I think I watched the first episode or two of series 1, and for whatever reason didn't manage to continue. I will certainly be having a watch of the first two series when I can. On looking at the show when it came up as a possible essay topic in the Patreon threads, it was those titles that really grabbed my interest and made me think "wow, what will they be exploring in that episode?" I love the exploration of ideas and I would be disappointed at things like these titles being no more than decoration, as in my mind often brilliant titles like those above would be the starting point for an plot or be something that comes to life somehow from the Ideaspace of the characters.

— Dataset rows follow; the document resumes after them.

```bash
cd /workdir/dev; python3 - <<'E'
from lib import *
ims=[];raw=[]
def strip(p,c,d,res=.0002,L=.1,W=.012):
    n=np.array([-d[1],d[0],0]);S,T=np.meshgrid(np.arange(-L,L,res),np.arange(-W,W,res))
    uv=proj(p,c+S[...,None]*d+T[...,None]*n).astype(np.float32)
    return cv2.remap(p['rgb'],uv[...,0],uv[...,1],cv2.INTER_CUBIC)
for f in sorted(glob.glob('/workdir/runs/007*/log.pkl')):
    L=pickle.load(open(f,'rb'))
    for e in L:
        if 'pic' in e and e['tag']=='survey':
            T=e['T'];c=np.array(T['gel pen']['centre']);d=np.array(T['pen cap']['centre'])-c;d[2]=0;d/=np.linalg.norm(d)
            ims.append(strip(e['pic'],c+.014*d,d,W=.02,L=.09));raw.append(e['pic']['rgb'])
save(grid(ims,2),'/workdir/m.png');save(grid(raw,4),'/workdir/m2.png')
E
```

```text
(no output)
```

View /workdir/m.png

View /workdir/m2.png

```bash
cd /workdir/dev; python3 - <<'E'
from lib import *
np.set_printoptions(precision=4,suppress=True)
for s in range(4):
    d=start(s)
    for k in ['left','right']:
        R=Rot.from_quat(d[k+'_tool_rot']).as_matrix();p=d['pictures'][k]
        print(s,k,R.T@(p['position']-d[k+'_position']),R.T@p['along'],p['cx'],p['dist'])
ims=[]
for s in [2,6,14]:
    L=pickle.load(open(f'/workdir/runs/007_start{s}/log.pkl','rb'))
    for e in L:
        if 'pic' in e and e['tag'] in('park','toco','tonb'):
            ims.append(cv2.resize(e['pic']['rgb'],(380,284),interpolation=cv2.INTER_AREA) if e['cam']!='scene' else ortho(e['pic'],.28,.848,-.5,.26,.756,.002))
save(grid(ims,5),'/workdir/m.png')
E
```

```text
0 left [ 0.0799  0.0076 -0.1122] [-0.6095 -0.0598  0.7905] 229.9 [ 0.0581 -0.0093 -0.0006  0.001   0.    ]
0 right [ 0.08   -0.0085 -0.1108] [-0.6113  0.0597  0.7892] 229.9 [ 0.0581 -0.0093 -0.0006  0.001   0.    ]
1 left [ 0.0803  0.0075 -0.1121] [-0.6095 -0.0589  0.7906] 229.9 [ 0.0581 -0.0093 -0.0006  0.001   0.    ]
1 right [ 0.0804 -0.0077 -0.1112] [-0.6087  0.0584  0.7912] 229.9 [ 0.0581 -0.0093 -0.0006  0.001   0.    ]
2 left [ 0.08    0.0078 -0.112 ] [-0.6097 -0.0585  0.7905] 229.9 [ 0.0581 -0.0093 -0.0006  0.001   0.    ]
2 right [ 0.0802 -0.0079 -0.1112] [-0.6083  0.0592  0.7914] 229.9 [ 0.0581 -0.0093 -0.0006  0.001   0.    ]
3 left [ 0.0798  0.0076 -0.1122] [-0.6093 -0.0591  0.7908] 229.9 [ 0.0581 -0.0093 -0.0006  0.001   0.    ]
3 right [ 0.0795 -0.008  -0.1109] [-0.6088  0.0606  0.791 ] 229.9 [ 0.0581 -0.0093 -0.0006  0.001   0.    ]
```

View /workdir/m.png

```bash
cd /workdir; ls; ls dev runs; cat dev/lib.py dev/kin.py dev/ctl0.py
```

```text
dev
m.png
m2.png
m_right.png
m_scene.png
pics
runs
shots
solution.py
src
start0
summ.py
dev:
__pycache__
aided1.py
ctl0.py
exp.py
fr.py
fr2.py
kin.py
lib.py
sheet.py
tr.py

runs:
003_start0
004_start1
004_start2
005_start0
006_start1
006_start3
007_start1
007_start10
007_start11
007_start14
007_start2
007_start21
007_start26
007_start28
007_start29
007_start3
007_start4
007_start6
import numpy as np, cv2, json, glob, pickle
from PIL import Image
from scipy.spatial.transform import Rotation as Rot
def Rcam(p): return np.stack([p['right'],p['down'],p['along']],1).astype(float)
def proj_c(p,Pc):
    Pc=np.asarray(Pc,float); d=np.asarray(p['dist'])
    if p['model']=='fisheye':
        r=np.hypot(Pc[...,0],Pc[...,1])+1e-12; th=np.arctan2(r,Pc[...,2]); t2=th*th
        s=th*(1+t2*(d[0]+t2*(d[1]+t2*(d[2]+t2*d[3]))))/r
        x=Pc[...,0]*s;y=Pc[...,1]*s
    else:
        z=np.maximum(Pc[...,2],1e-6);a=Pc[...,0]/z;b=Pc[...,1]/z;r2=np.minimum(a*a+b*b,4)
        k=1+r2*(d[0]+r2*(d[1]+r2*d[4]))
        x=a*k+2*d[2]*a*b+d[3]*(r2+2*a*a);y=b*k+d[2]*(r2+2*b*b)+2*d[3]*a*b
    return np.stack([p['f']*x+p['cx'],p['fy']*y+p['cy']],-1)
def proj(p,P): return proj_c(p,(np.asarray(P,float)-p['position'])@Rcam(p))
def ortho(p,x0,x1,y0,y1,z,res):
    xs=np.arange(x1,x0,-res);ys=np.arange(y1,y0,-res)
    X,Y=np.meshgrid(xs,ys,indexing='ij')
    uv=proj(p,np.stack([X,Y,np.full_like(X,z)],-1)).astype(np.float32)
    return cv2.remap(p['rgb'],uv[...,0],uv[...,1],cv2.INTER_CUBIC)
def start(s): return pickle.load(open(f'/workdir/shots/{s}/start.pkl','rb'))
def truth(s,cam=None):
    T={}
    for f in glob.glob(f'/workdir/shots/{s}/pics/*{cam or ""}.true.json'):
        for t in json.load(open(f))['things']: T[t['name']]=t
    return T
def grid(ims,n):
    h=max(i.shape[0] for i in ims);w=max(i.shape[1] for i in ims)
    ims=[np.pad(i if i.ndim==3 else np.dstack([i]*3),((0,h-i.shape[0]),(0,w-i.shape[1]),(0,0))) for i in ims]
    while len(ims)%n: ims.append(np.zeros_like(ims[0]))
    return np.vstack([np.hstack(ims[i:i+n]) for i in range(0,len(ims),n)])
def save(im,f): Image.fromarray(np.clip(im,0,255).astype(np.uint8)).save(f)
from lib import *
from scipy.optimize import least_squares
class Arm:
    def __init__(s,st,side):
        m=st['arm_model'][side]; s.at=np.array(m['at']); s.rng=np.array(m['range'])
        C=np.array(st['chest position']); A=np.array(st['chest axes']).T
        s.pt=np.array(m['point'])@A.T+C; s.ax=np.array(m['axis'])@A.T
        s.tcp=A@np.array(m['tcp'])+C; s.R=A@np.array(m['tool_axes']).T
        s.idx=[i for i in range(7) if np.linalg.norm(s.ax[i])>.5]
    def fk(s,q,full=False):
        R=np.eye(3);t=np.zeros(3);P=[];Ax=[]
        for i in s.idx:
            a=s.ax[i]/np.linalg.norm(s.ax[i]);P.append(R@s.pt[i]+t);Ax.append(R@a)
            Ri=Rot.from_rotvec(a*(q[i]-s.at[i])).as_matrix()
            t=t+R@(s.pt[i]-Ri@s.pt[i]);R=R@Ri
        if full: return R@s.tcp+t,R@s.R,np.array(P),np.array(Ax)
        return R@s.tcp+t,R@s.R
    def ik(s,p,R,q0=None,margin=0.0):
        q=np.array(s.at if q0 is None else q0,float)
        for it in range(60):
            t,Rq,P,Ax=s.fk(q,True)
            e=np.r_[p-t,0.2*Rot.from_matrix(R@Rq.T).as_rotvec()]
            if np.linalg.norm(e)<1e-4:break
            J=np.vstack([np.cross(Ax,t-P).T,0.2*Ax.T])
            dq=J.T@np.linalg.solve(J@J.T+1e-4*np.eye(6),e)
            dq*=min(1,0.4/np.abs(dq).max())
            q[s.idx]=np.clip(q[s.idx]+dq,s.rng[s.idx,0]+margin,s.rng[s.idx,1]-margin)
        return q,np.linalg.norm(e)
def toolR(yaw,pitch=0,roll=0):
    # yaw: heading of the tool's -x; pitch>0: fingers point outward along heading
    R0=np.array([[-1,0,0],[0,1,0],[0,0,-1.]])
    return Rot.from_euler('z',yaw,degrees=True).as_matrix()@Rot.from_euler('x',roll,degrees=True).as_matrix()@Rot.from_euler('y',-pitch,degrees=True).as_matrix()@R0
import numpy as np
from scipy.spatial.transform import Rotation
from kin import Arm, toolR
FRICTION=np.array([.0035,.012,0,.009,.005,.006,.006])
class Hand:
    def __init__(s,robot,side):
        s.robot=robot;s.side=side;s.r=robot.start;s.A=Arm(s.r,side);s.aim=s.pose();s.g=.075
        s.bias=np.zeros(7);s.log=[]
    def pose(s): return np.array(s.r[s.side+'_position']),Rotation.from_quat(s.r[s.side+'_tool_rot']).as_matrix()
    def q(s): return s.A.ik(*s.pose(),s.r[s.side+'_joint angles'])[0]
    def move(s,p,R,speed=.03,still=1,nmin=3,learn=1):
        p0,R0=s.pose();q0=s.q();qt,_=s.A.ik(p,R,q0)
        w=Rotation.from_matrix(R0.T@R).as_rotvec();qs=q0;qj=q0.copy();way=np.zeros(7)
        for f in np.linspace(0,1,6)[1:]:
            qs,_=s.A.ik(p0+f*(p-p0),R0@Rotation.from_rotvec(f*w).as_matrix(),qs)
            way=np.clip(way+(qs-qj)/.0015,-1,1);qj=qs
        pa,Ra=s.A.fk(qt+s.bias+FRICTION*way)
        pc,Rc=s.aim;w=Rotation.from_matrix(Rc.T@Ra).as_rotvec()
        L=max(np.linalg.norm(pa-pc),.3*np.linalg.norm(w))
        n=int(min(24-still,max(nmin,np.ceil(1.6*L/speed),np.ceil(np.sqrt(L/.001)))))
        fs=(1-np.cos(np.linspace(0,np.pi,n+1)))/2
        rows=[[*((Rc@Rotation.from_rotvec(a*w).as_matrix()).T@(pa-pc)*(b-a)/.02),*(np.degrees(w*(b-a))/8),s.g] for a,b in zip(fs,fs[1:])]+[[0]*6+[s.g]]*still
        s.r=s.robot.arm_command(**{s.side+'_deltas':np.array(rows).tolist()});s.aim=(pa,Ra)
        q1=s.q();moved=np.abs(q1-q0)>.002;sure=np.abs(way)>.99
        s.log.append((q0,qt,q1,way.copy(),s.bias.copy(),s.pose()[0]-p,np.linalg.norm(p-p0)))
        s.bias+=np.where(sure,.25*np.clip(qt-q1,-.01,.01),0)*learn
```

Anyway, sounds like a show worth watching still and will give it a whirl.
Matthew Blanchette
April 18, 2015 @ 6:36 pm
Jordan Gavaris is a goddamn genius for that accent alone.
encyclops
April 21, 2015 @ 9:44 am
Glad you finally got a chance to comment on this. I don't think the writing is all that bad compared to other shows of its kind, but I can agree that it's the performances that take center stage. It's thoroughly enjoyable to watch, or at least has been so far (I'm only a couple episodes into Season 2), and that's more than enough to keep me on board and loving it.
Part of what drew me in initially were memories of being oddly drawn as a kid to The Cloning of Joanna May. I'm pretty sure this is better, but the resonance makes it all the more appealing to me.